Il est assurément plus correct que Dieu ne soit représenté ni comme un homme ni comme une femme et il est plus conforme à sa nature de Dieu, l’être juste, qu’il aime les hommes et les femmes de la même manière. Cependant, la représentation féminine de Dieu est intéressante vu qu’elle pose une problématique philosophique, théologique et sociale importante qui pourrait provoquer des débats enrichissants. Qu’il y ait ceux qui ne l’aime pas, c’est leur droit. Cependant, c’est avec des arguments qu’ils doivent s’y opposer et non avec des arrestations et de la prison. Les sanctions contre des individus pour avoir exprimé leur avis étouffent la pensée et entravent l’évolution des sociétés. Elles permettent particulièrement aux erreurs de pérenniser et de se présenter comme des vérités absolues et c’est le plus gros problème de l’islam depuis la défaite de la pensée, au XIIe siècle environ, et la fin des débats théologiques et philosophiques dans le monde musulman.
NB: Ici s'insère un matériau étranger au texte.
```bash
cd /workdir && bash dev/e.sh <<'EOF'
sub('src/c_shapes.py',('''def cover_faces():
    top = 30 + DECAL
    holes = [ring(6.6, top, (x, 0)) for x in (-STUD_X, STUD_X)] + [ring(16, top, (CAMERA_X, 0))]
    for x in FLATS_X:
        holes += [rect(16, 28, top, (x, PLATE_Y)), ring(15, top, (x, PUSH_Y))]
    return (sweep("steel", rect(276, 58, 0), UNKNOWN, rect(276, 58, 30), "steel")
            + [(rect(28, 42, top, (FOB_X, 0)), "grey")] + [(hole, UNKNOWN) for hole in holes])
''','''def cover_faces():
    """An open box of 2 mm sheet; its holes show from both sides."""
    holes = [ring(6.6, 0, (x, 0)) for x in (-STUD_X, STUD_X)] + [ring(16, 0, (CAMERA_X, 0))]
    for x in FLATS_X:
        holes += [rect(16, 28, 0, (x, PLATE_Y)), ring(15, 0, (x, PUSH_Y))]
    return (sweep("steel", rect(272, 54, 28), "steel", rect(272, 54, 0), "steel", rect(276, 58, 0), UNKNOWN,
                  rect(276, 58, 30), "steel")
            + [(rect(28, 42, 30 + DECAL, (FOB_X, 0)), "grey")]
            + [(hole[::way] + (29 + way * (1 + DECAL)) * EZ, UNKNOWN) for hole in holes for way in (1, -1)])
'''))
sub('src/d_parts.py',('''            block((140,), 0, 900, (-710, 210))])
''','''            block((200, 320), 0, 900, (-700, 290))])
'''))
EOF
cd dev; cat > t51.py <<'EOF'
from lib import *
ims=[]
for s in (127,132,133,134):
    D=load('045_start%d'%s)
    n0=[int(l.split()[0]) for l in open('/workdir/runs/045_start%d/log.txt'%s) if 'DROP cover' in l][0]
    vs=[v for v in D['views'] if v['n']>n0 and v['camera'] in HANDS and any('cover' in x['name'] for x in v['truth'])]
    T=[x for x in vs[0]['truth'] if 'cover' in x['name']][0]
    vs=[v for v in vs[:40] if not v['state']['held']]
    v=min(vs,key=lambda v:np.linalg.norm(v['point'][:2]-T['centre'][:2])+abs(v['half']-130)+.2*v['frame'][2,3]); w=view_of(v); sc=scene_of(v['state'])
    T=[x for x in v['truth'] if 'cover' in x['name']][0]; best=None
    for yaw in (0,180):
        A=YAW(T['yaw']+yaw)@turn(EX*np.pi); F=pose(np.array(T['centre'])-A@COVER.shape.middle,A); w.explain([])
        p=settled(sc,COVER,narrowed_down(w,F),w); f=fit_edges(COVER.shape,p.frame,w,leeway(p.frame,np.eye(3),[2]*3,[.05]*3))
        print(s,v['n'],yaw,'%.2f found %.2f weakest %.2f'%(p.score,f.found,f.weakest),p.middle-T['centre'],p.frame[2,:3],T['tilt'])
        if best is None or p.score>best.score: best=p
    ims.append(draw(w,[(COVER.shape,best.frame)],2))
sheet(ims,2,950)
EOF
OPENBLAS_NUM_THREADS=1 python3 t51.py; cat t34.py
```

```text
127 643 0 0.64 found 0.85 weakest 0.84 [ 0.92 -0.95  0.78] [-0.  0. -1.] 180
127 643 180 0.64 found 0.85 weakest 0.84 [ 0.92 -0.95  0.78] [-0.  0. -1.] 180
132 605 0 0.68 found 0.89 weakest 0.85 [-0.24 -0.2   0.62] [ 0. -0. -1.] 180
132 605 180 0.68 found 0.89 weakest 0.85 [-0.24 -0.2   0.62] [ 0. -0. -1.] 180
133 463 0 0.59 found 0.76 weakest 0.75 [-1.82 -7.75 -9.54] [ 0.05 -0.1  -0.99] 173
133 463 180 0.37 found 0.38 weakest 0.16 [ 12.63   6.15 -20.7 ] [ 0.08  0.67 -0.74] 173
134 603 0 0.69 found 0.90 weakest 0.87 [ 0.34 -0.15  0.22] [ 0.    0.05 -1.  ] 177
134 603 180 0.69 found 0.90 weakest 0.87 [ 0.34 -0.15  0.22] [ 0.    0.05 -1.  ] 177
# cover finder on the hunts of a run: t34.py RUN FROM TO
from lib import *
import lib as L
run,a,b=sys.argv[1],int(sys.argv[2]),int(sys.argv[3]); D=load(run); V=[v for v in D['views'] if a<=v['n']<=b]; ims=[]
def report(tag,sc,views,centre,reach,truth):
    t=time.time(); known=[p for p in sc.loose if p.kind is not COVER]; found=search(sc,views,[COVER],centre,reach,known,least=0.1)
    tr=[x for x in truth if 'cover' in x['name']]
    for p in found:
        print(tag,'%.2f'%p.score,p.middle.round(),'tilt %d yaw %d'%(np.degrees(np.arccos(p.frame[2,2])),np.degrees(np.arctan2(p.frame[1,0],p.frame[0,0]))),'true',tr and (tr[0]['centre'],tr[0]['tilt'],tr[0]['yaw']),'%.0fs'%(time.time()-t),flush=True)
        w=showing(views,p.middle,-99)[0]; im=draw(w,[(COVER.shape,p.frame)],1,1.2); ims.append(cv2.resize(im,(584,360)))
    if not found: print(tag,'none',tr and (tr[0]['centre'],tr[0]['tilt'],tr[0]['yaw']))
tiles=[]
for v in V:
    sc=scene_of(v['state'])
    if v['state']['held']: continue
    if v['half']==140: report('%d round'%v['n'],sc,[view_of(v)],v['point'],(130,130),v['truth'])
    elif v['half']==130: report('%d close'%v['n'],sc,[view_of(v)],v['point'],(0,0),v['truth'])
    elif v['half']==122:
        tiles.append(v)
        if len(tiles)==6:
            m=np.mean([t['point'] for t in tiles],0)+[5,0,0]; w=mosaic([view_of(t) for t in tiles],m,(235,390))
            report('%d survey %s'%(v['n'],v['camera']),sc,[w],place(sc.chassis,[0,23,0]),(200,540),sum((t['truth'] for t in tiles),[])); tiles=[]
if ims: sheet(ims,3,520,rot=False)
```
Atteinte à l’islam, une loi aux mains des conservateurs
Dans les pays musulmans, des punitions sont prévues par la loi contre les personnes qui portent atteinte à l’islam, avec des expressions différentes d’un pays à un autre. L’« atteinte à l’islam » est une expression très vague qui dépend de la jurisprudence c’est-à-dire de l’appréciation du juge. Par ailleurs, les lois qui prévoient des sanctions pour atteinte à l’islam sont toujours utilisées par les conservateurs contre ceux qui les critiquent ou qui contredisent le discours religieux. Cela a été le cas d’Ahmad Khalafallah en 1947, d’Abou Zayd en 1995, de Nawel Sadaoui en 2001 et de beaucoup d’autres encore. Elles sont également utilisées contre ceux qui affichent leur apostasie. Cependant, elles n’ont jamais été utilisées contre les conservateurs ni les religieux, comme s’ils étaient immunisés contre une telle accusation dès lors qu’ils parlaient au nom de l’islam.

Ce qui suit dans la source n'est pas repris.